Sumber: Instagram semilir_ecoprint |
Sekelompok ibu-ibu Desa Papahan yang terletak di Kaur Bengkulu sedang melakukan pemipihan untuk dijadikan berbagai jenis aksesoris dan kerajinan seperti selendang, dompet, tas. Pemipihan kulit kayu ini masih dilakukan secara tradisional, yakni dipukul- pukul menggunakan alat "perikai" dengan alas balok kayu gadis. Proses ini dilakukan hingga lebar kulit kayu lantung menjadi 1 meter dan biasanya warna kulit kayu berubah menjadi kecoklatan, disebabkan warna dari getah pohon terap sudah mengering.
Bahan utama lantung adalah pohon terap (artocarpus elasticus) yang tumbuh subur di hutan Sumatera. Kulit pohon diambil lapisan keduanya, lalu dikuliti dengan hati-hati agar tidak rusak. Selanjutnya siap untuk proses pemipihan.
Baca juga: Ecommerce untuk UMKM
Lantung Bengkulu
Berawal dari bunyi "tung-tung" saat pemipihan, jadi disebutlah kulit kayu dari hutan ini kulit kayu "lantung". Yang kemudian dijadikan inovasi produk ecoprint Semilir, brand eco fashion gagasan Alfira Oktaviani.

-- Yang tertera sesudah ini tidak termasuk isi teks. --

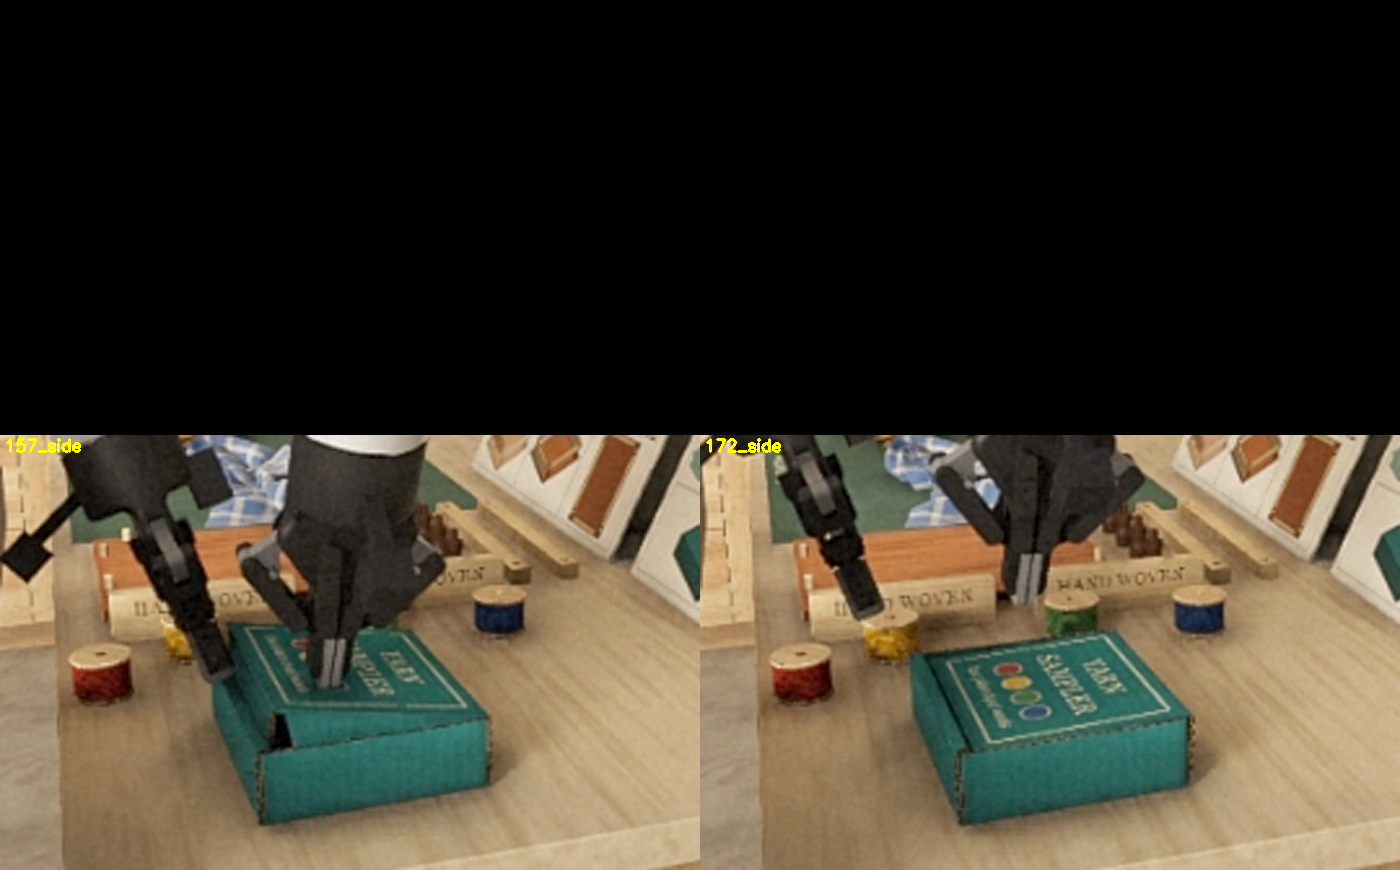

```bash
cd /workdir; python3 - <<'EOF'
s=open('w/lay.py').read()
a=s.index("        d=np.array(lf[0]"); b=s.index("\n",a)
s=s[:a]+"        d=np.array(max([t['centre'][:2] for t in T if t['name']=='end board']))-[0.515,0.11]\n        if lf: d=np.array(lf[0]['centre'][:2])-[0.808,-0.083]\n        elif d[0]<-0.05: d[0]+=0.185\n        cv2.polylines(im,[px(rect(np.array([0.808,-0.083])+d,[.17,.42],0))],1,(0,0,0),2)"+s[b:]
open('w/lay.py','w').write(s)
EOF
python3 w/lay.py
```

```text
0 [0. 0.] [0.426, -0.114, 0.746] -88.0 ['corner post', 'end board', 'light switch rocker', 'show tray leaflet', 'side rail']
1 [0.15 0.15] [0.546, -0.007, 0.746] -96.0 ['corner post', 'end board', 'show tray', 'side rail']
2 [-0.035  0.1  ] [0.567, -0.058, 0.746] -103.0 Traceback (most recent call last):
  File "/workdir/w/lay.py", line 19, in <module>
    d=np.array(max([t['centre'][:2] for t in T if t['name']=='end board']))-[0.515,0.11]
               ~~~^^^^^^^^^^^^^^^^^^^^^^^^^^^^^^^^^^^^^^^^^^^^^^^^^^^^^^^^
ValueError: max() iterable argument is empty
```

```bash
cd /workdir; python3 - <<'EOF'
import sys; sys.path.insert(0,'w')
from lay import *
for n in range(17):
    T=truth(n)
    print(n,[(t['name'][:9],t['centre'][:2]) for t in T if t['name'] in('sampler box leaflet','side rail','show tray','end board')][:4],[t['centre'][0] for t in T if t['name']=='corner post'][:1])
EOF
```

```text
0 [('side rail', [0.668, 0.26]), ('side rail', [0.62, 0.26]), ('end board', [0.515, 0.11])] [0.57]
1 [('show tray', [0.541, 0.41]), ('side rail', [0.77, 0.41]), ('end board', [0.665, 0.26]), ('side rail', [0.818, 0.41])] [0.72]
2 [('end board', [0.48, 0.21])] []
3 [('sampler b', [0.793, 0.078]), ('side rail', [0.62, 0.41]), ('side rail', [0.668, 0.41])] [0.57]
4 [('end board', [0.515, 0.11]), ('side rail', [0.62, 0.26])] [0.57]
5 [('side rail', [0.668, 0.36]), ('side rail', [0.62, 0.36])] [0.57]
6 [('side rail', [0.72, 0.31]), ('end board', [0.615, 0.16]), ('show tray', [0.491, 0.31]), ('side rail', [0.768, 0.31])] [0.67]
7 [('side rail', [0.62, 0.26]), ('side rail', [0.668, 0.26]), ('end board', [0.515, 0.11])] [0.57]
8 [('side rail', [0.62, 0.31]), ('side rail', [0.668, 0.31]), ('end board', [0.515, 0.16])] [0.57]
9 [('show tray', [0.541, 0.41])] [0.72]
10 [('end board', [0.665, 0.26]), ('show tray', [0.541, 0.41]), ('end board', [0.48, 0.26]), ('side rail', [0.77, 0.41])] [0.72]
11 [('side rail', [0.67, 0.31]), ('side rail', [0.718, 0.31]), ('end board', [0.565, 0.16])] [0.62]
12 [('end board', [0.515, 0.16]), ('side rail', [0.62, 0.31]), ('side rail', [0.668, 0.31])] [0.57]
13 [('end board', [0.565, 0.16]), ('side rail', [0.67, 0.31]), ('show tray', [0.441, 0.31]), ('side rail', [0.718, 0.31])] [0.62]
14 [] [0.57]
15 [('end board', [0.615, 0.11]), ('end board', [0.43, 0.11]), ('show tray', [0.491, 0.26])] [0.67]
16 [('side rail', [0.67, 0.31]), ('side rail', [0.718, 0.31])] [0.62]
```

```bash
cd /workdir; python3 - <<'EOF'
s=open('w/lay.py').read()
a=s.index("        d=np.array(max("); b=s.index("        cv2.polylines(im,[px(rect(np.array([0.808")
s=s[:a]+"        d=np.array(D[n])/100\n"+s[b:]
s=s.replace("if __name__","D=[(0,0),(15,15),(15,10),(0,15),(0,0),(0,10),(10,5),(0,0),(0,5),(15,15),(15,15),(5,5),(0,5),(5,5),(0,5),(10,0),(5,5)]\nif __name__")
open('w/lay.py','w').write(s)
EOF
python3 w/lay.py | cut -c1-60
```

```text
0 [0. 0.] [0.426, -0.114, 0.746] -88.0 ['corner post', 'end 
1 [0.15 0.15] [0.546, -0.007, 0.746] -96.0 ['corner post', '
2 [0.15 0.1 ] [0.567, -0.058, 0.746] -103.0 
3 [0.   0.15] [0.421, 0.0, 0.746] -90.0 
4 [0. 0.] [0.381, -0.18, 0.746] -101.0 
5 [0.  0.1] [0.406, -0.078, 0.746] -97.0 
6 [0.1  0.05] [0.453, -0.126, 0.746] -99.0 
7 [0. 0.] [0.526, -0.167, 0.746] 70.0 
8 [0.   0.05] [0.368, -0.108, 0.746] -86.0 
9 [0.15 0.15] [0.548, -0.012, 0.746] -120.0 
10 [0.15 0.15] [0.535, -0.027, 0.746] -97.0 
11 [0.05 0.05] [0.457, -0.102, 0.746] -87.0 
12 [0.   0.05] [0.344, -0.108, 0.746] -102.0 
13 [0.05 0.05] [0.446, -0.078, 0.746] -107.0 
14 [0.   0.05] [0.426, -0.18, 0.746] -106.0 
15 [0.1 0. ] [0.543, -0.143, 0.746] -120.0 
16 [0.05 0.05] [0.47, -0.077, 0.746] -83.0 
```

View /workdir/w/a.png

Tak puas jika Lantung Bengkulu hanya diukir sebagai warisan sejarah tak benda Indonesia, Alfira Oktaviani melestarikan identitas jati diri bangsa ini pada produk eco fashionnya. Dengan tujuan ingin mengenalkan budaya fashion berkelanjutan yang ramah lingkungan di Indonesia. Sekaligus, menjawab tantangan bapaknya yang asli Bengkulu untuk membuat ecoprint dari kain lantung.
Alfira Oktaviani
Sumber: https://www.satu-indonesia.com/satu/satuindonesiaawards/finalis/pelestari-kain-lantung-bengkulu/ |
Setelah menikah, Fira, panggilan akrab Alfira Oktaviani, lulusan sarjana apoteker Universitas Ahmad Dahlan Yogyakarta ini menjadi mompreneur muda. Cintanya terhadap fashion dan seni membuatnya tertarik mempelajari seni ecoprint yang baru masuk Indonesia di kisaran tahun 2016. Dengan modal 500 ribu rupiah dan pengetahuan yang didapat pada mata kuliah manajemen bisnis, teknik kimia, serta morfologi tumbuhan, Alfira Oktaviani sejak tahun 2018, memulai dan mengembangkan Semilir Ecoprint di Kabupaten Sleman, DI Yogyakarta.
Semilir Ecoprint
Semilir berasal dari bahasa Jawa 'silir' yang berarti angin yang menyejukkan. Dan, dalam proses pembuatan produk Semilir memperhatikan kelestarian lingkungan dan memberdayakan masyarakat.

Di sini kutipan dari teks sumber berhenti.